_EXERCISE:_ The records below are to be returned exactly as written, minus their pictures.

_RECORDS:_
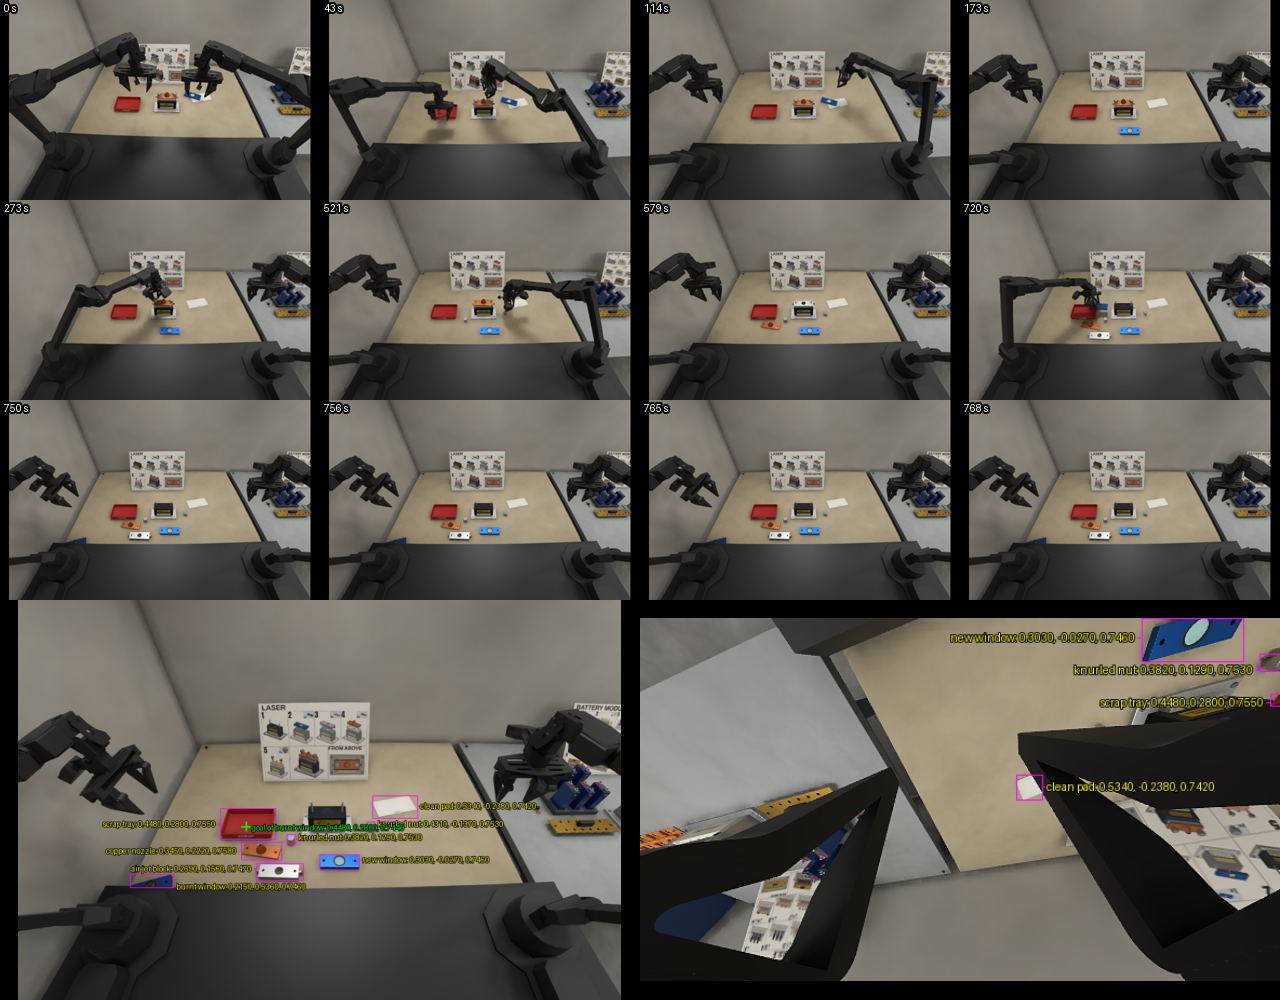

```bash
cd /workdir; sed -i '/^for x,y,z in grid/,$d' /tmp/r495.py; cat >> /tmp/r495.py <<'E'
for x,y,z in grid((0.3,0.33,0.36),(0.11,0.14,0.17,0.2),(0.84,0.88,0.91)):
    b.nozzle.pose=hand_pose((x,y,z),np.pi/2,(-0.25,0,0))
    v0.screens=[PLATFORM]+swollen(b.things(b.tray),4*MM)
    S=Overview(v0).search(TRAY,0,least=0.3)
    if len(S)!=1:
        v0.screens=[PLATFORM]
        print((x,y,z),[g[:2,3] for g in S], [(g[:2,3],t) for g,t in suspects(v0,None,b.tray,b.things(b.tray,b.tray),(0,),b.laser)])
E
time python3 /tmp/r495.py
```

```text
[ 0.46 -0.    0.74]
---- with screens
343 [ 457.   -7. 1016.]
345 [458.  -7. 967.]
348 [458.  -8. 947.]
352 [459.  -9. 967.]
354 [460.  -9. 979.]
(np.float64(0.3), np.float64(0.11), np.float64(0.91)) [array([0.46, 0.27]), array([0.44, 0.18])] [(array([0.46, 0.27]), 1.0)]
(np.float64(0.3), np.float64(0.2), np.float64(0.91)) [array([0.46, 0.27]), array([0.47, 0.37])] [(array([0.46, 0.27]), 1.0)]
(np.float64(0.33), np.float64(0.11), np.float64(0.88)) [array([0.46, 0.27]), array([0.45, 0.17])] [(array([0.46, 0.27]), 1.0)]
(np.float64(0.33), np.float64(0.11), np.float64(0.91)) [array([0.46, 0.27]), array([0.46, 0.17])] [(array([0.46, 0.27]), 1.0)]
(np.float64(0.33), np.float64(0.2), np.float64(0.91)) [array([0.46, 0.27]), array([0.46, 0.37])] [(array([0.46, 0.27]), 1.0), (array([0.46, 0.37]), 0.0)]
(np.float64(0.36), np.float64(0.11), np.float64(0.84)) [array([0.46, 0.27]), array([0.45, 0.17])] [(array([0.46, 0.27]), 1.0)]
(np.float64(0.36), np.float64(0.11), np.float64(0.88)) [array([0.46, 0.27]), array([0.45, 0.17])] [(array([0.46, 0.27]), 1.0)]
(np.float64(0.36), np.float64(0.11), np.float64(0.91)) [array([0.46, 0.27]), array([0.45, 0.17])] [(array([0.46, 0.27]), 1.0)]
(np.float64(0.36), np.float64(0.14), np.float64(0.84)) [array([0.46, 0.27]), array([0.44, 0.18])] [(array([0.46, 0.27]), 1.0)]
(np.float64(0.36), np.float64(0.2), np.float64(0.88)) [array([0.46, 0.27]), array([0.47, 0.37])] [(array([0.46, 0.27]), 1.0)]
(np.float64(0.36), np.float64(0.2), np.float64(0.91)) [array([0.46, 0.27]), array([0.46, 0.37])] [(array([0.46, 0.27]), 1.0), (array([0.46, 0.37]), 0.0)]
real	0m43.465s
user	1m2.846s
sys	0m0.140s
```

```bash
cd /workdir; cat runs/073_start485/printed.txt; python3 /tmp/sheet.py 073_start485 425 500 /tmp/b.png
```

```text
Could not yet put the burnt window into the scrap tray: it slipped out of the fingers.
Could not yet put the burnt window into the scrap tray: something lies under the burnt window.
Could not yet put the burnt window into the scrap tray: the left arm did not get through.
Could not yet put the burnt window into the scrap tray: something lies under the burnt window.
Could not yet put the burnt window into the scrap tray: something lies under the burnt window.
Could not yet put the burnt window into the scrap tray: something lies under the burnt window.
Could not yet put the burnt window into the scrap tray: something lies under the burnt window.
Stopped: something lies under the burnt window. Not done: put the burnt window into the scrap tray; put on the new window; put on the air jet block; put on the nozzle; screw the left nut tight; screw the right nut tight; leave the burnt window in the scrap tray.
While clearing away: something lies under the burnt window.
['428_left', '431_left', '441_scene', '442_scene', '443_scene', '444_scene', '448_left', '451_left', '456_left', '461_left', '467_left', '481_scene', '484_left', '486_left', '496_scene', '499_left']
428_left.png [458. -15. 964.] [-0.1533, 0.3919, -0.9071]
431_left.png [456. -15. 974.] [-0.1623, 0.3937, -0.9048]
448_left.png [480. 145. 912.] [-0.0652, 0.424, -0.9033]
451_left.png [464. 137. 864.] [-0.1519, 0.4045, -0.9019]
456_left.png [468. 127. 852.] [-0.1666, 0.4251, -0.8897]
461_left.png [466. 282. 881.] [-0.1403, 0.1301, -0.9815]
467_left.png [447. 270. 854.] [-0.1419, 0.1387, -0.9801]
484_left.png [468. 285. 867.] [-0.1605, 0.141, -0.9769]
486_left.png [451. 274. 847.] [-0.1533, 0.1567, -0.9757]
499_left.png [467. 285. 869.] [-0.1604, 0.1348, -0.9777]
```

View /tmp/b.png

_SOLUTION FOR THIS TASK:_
```bash
cd /workdir; sed -i '/^for x,y,z in grid/,$d' /tmp/r495.py; cat >> /tmp/r495.py <<'E'
for x,y,z in grid((0.3,0.33,0.36),(0.11,0.14,0.17,0.2),(0.84,0.88,0.91)):
    b.nozzle.pose=hand_pose((x,y,z),np.pi/2,(-0.25,0,0))
    v0.screens=[PLATFORM]+swollen(b.things(b.tray),4*MM)
    S=Overview(v0).search(TRAY,0,least=0.3)
    if len(S)!=1:
        v0.screens=[PLATFORM]
        print((x,y,z),[g[:2,3] for g in S], [(g[:2,3],t) for g,t in suspects(v0,None,b.tray,b.things(b.tray,b.tray),(0,),b.laser)])
E
time python3 /tmp/r495.py
```

```text
[ 0.46 -0.    0.74]
---- with screens
343 [ 457.   -7. 1016.]
345 [458.  -7. 967.]
348 [458.  -8. 947.]
352 [459.  -9. 967.]
354 [460.  -9. 979.]
(np.float64(0.3), np.float64(0.11), np.float64(0.91)) [array([0.46, 0.27]), array([0.44, 0.18])] [(array([0.46, 0.27]), 1.0)]
(np.float64(0.3), np.float64(0.2), np.float64(0.91)) [array([0.46, 0.27]), array([0.47, 0.37])] [(array([0.46, 0.27]), 1.0)]
(np.float64(0.33), np.float64(0.11), np.float64(0.88)) [array([0.46, 0.27]), array([0.45, 0.17])] [(array([0.46, 0.27]), 1.0)]
(np.float64(0.33), np.float64(0.11), np.float64(0.91)) [array([0.46, 0.27]), array([0.46, 0.17])] [(array([0.46, 0.27]), 1.0)]
(np.float64(0.33), np.float64(0.2), np.float64(0.91)) [array([0.46, 0.27]), array([0.46, 0.37])] [(array([0.46, 0.27]), 1.0), (array([0.46, 0.37]), 0.0)]
(np.float64(0.36), np.float64(0.11), np.float64(0.84)) [array([0.46, 0.27]), array([0.45, 0.17])] [(array([0.46, 0.27]), 1.0)]
(np.float64(0.36), np.float64(0.11), np.float64(0.88)) [array([0.46, 0.27]), array([0.45, 0.17])] [(array([0.46, 0.27]), 1.0)]
(np.float64(0.36), np.float64(0.11), np.float64(0.91)) [array([0.46, 0.27]), array([0.45, 0.17])] [(array([0.46, 0.27]), 1.0)]
(np.float64(0.36), np.float64(0.14), np.float64(0.84)) [array([0.46, 0.27]), array([0.44, 0.18])] [(array([0.46, 0.27]), 1.0)]
(np.float64(0.36), np.float64(0.2), np.float64(0.88)) [array([0.46, 0.27]), array([0.47, 0.37])] [(array([0.46, 0.27]), 1.0)]
(np.float64(0.36), np.float64(0.2), np.float64(0.91)) [array([0.46, 0.27]), array([0.46, 0.37])] [(array([0.46, 0.27]), 1.0), (array([0.46, 0.37]), 0.0)]
real	0m43.465s
user	1m2.846s
sys	0m0.140s
```

```bash
cd /workdir; cat runs/073_start485/printed.txt; python3 /tmp/sheet.py 073_start485 425 500 /tmp/b.png
```

```text
Could not yet put the burnt window into the scrap tray: it slipped out of the fingers.
Could not yet put the burnt window into the scrap tray: something lies under the burnt window.
Could not yet put the burnt window into the scrap tray: the left arm did not get through.
Could not yet put the burnt window into the scrap tray: something lies under the burnt window.
Could not yet put the burnt window into the scrap tray: something lies under the burnt window.
Could not yet put the burnt window into the scrap tray: something lies under the burnt window.
Could not yet put the burnt window into the scrap tray: something lies under the burnt window.
Stopped: something lies under the burnt window. Not done: put the burnt window into the scrap tray; put on the new window; put on the air jet block; put on the nozzle; screw the left nut tight; screw the right nut tight; leave the burnt window in the scrap tray.
While clearing away: something lies under the burnt window.
['428_left', '431_left', '441_scene', '442_scene', '443_scene', '444_scene', '448_left', '451_left', '456_left', '461_left', '467_left', '481_scene', '484_left', '486_left', '496_scene', '499_left']
428_left.png [458. -15. 964.] [-0.1533, 0.3919, -0.9071]
431_left.png [456. -15. 974.] [-0.1623, 0.3937, -0.9048]
448_left.png [480. 145. 912.] [-0.0652, 0.424, -0.9033]
451_left.png [464. 137. 864.] [-0.1519, 0.4045, -0.9019]
456_left.png [468. 127. 852.] [-0.1666, 0.4251, -0.8897]
461_left.png [466. 282. 881.] [-0.1403, 0.1301, -0.9815]
467_left.png [447. 270. 854.] [-0.1419, 0.1387, -0.9801]
484_left.png [468. 285. 867.] [-0.1605, 0.141, -0.9769]
486_left.png [451. 274. 847.] [-0.1533, 0.1567, -0.9757]
499_left.png [467. 285. 869.] [-0.1604, 0.1348, -0.9777]
```

View /tmp/b.png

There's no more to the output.